DU PLAISIR : Le principe et la fin. - EPICURE (texte complété)

 

Epicure écrit : "le plaisir est le principe et la fin de la vie heureuse". Il est en fait assez difficile de rendre la richesse du texte grec : archè kai télos. Archè c'est le début, mais plus profondément ce qui est au principe, à l'origine, et qui continue d'agir et d'inspirer l'action tout au long du processus, un principe qui commande et ne cesse de commander. Le plaisir est ce principe et ce commandement puisqu'il est incrit dans la disposition de l'être vivant qui se tourne spontanément vers le plaisir en fuyant la douleur. C'est le plaisir qui ouvre l'espace de la vie, et c'est bien ainsi que Lucrèce ouvrira son grand poème par une invocation à Vénus, dès le premier vers, qui chante la "volupté des dieux et des hommes" - Venus gubernans - sans laquelle rien n'eût pu voir la lumière du jour.

Telos c'est le terme, la fin, mais aussi, et d'abord l'achèvement. Quand l'oeuvre est accomplie le terme est atteint de lui-même. Ainsi, quand nous éprouvons du plaisir la "fin" de la nature est atteinte, ce qu'elle nous enseigne comme canon de la conduite, la vie bienheureuse : la vie atteint sa fin, sa visée interne, s'épanouissant dans le beau fruit la joie et de la grâce.
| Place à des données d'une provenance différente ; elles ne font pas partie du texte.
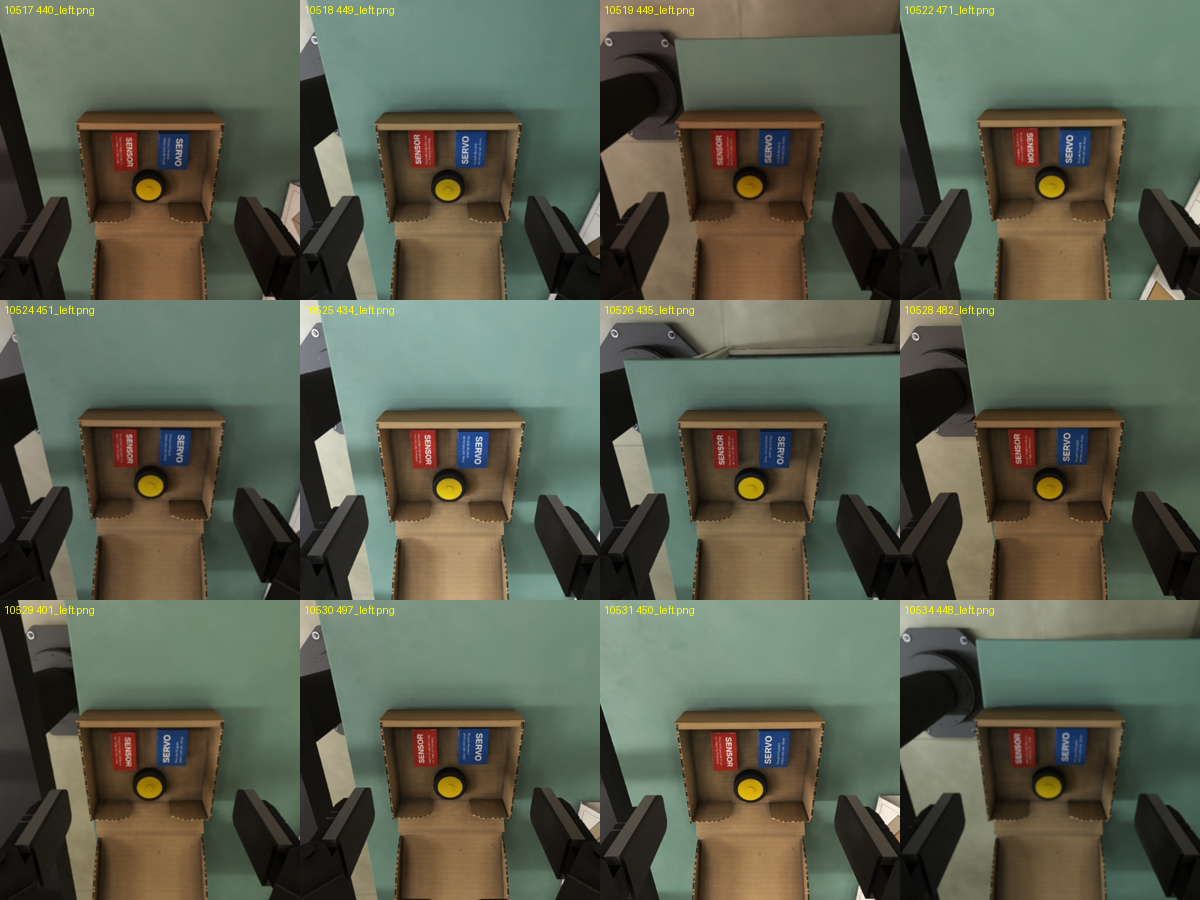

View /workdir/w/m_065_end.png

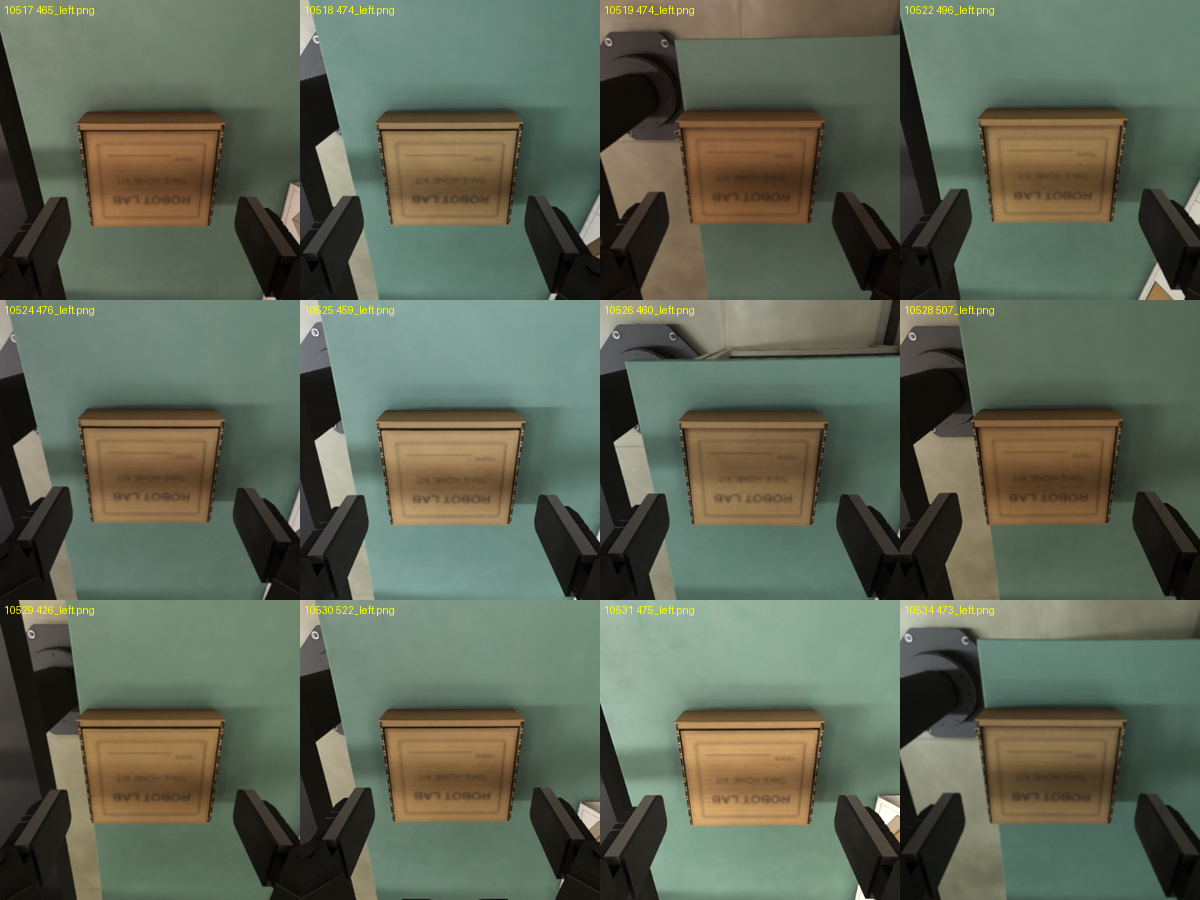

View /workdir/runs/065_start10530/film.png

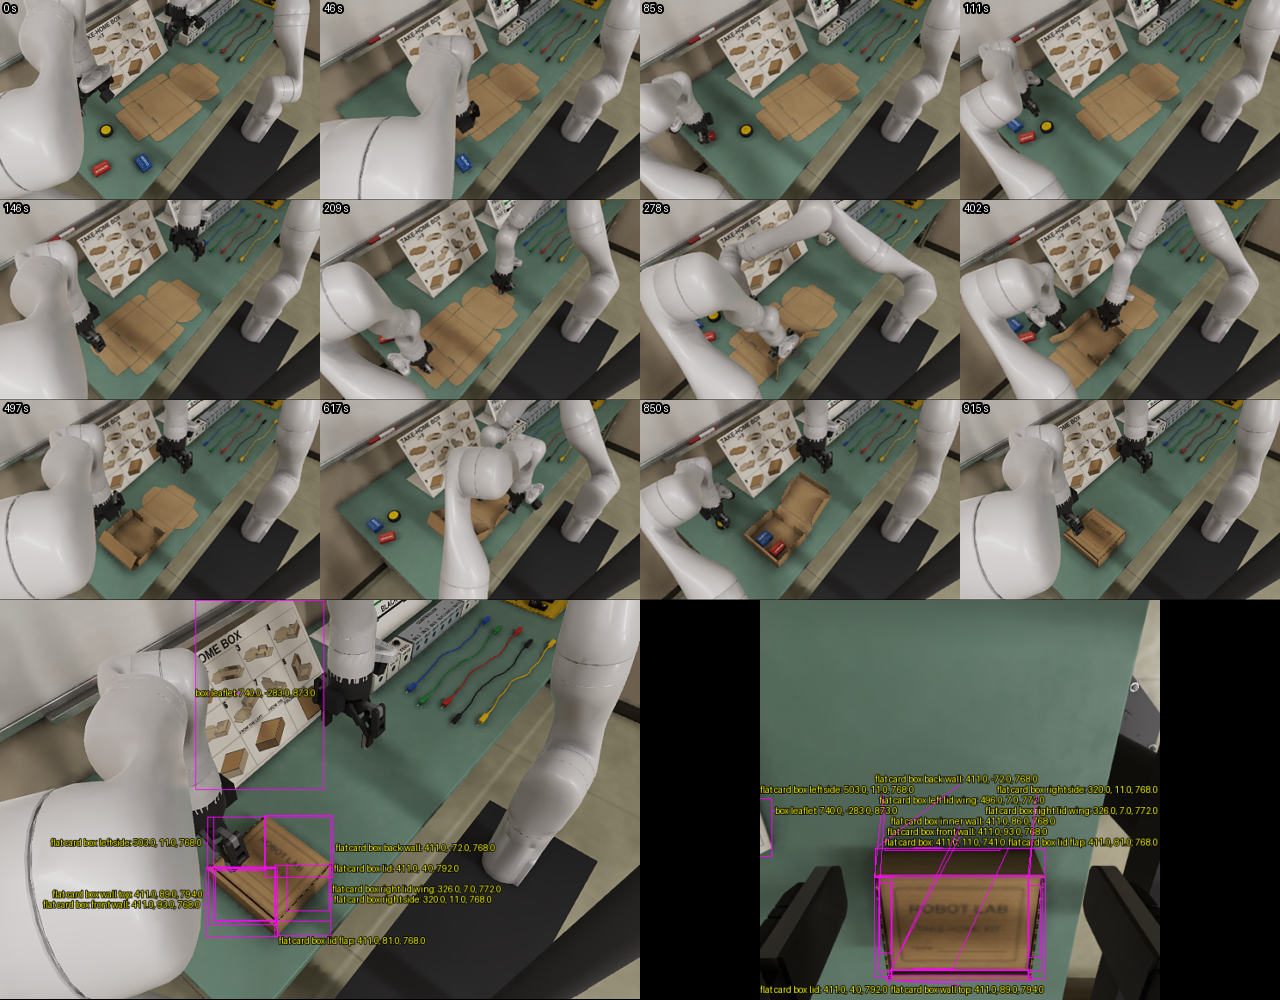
Rien à espérer au delà, aucune augmentation, aucun "plus - cette obsession macabre de l'homme contemporain - tout juste peut-on "varier" et faire varier la sensation et l'expérience. Leçon de mesure : "rien de trop" signifie ici : rien d'autre que ce qui se profile et s'ouvre comme plaisir "naturel et nécessaire". Le principe génératif et impératif c'est le plaisir ; la finalité atteinte, l'accomplissement de la loi de nature, c'est le plaisir. Origine et fin du cycle.

On pourrait traduire à présent : "le plaisir est le principe directif et l'accomplissement de la vie heureuse". Mais c'est là plus une exhaustion qu'une traduction.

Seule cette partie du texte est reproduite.